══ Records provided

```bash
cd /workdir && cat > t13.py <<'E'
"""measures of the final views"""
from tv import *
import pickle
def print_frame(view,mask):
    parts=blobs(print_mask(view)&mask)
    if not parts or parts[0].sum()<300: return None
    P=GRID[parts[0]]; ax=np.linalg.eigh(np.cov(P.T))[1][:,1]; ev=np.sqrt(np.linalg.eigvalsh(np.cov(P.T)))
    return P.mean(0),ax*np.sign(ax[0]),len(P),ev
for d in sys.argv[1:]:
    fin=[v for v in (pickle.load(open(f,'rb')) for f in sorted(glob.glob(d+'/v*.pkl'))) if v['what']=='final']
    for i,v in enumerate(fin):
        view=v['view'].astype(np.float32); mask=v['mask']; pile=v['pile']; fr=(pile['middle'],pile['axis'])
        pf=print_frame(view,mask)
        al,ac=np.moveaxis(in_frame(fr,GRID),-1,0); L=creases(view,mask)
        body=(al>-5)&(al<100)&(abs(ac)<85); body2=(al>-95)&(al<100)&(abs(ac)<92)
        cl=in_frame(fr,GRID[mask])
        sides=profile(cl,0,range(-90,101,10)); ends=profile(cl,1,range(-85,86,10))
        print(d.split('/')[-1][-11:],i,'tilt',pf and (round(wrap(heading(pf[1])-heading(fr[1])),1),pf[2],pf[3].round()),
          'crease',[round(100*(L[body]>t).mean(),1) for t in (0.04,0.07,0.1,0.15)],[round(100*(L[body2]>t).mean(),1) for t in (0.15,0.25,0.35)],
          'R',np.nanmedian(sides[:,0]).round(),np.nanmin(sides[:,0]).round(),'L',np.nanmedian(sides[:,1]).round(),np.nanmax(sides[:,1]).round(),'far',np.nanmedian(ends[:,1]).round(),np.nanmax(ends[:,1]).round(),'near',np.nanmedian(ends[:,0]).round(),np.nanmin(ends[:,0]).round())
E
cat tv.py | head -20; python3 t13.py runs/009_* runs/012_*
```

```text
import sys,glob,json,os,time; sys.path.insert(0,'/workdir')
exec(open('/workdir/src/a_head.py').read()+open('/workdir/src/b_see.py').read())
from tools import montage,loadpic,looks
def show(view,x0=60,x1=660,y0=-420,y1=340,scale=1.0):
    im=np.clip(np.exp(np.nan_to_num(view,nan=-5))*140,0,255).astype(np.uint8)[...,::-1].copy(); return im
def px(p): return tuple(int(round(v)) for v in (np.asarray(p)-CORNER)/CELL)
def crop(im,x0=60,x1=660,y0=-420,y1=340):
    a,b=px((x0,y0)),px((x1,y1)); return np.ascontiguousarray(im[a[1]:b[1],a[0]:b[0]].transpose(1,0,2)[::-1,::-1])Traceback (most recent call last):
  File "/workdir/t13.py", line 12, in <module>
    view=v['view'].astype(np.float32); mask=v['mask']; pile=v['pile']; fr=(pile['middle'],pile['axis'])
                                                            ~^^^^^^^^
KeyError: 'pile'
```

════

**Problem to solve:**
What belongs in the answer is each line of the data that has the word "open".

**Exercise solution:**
    fin=[v for v in (pickle.load(open(f,'rb')) for f in sorted(glob.glob(d+'/v*.pkl'))) if v['what']=='final']
exec(open('/workdir/src/a_head.py').read()+open('/workdir/src/b_see.py').read())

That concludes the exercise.